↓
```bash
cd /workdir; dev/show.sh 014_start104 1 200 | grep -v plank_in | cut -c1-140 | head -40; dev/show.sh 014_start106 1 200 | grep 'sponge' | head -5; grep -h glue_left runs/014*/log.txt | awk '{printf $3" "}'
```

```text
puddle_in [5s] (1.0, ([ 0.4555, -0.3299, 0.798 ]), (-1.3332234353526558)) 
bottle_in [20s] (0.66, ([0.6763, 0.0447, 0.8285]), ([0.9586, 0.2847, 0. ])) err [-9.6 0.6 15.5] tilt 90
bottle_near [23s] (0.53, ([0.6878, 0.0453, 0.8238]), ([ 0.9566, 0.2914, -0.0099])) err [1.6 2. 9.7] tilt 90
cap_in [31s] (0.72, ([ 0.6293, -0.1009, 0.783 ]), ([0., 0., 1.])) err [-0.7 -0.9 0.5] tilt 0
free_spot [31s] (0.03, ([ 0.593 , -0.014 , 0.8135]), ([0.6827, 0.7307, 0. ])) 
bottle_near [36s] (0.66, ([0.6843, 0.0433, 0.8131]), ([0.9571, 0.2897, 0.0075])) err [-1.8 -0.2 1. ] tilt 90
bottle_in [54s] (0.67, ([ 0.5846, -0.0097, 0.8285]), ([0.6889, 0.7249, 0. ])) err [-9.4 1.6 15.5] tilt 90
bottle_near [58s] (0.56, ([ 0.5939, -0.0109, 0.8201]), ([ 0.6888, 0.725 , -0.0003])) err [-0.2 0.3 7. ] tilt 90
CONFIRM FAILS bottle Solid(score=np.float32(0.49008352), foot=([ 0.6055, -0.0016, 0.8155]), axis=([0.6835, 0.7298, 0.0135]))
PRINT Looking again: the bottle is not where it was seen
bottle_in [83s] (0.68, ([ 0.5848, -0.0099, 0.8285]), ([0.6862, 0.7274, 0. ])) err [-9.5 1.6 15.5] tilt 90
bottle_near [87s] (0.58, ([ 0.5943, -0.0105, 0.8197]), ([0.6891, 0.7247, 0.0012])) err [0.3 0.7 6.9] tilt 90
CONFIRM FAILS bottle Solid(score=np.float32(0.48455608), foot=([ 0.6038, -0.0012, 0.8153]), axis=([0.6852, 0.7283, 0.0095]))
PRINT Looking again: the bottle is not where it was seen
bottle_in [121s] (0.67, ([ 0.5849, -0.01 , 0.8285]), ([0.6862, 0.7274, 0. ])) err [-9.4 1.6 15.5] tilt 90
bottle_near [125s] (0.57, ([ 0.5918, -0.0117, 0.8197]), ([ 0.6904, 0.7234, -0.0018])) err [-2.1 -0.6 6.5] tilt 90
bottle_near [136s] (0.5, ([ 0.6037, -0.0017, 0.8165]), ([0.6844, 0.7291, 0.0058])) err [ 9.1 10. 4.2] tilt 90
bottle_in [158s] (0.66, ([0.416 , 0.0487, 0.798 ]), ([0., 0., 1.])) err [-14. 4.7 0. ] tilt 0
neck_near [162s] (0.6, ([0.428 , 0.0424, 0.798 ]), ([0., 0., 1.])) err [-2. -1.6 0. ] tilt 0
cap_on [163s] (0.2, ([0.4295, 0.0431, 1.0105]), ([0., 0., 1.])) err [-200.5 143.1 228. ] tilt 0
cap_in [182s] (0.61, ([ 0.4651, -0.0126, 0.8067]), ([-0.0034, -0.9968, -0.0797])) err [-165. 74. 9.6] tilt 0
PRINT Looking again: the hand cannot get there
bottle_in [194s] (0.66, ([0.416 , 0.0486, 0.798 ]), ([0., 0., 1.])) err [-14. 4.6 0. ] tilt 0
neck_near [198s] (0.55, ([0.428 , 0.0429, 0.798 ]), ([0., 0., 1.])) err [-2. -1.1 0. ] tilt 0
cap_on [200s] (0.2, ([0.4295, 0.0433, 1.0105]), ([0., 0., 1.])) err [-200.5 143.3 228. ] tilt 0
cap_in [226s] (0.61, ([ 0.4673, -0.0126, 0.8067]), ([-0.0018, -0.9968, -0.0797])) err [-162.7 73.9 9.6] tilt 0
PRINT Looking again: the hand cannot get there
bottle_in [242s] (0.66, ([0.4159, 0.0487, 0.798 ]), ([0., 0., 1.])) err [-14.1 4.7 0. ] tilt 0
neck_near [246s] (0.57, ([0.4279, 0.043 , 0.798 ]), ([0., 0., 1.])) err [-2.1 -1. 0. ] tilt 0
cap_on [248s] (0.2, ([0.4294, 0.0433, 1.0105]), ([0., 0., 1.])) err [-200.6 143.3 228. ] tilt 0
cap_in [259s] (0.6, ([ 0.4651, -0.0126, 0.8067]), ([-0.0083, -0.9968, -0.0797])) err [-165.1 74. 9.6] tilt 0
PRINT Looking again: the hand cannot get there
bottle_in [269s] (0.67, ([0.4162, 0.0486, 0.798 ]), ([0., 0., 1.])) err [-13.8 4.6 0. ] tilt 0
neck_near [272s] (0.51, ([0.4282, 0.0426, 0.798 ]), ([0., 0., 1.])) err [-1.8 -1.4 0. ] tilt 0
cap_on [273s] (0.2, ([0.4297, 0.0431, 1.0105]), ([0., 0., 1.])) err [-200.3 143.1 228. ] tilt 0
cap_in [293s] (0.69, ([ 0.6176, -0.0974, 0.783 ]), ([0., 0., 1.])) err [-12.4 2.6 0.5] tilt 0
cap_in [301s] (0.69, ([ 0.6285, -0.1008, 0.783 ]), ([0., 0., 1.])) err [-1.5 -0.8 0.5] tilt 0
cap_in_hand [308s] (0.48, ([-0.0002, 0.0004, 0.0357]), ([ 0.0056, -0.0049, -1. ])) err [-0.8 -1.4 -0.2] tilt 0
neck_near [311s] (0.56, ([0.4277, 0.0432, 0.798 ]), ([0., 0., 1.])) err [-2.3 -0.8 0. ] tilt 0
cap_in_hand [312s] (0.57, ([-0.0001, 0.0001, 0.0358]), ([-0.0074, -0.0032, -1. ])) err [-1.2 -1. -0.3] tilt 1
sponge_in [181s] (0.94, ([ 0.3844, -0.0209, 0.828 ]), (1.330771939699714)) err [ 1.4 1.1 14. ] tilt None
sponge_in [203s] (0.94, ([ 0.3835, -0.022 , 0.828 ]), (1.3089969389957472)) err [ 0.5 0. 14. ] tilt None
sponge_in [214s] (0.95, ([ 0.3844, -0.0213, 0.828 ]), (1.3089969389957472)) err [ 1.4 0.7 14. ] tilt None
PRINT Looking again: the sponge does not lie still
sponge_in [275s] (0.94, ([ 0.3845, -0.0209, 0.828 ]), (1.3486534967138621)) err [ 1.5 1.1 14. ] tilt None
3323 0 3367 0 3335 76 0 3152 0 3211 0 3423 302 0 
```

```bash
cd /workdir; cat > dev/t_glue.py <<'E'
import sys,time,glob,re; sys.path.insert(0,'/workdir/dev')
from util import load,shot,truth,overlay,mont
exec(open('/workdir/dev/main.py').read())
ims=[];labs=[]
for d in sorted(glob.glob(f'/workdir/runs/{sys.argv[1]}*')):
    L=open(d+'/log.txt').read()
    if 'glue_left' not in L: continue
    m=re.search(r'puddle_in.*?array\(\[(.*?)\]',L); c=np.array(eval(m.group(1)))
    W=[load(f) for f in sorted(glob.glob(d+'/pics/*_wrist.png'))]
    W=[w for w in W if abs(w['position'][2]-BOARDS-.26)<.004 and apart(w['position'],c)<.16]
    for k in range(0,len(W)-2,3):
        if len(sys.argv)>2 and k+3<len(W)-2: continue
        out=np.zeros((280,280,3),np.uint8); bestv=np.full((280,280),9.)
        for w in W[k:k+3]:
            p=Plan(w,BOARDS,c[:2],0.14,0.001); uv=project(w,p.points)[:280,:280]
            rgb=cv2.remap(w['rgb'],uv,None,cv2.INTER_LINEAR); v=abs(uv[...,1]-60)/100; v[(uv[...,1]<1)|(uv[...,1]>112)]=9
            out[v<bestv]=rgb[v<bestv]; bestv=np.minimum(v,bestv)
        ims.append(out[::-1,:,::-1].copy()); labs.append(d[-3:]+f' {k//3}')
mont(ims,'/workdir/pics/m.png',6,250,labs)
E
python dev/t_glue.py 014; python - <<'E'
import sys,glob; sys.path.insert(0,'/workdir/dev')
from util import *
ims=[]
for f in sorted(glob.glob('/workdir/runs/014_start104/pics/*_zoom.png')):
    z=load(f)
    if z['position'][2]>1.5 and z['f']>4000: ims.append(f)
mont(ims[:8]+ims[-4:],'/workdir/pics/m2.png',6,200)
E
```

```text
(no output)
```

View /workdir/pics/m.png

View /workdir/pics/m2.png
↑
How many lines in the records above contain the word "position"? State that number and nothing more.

2